Effect of Substrate on Structural Phase Transition in a Conducting Polymer during Ion Injection and Water Intake: A View from a Computational Microscope

Abstract

Conducting polymers operating in aqueous electrolyte represent mixed electron-ion conductors, where the ion injection and water intake can lead to structural and morphological changes that can strongly affect the material morphology and device performance. In the present paper, using molecular dynamics simulations, we provide an atomistic understanding of the structural phase transitions during electrochemical oxidation and ion injection in a conjugated polymer with glycolated side chains recently reported by Bischak et al. [J. Am. Chem. Soc., 2020, 142, 7434], where the polymer switched between two structurally distinct phases corresponding to different oxidation levels. To outline the structural changes, we calculated the polymer film morphology and X-ray diffraction patterns at different oxidation levels.

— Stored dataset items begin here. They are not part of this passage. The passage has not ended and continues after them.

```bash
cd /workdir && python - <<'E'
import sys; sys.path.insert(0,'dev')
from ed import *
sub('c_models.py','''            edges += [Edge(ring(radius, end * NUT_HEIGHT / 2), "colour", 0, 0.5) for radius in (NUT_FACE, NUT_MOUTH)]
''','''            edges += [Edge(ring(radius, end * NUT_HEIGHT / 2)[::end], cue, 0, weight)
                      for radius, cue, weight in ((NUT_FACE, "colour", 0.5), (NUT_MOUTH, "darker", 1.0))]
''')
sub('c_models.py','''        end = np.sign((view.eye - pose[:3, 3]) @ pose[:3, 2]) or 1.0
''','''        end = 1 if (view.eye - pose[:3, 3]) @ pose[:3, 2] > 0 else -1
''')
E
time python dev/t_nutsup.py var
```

We demonstrated that the observed phase transition arises due to interplay between several factors, including the effect of the substrate leading to the preferential edge-on arrangement of the chains and formation of lamellas; unzipping of the interdigitated polymer chains during oxidation and ion intake; and changes in the morphology when π–π stacking is absent at low oxidation level and forms at the high oxidation level facilitating the electron mobility and enabling the oxidation of the polymer film. Our calculations quantitatively reproduce the experimental data, which outlines the predictive power of the molecular modeling of the polymer systems that can be utilized for the design of materials and devices with improved performance.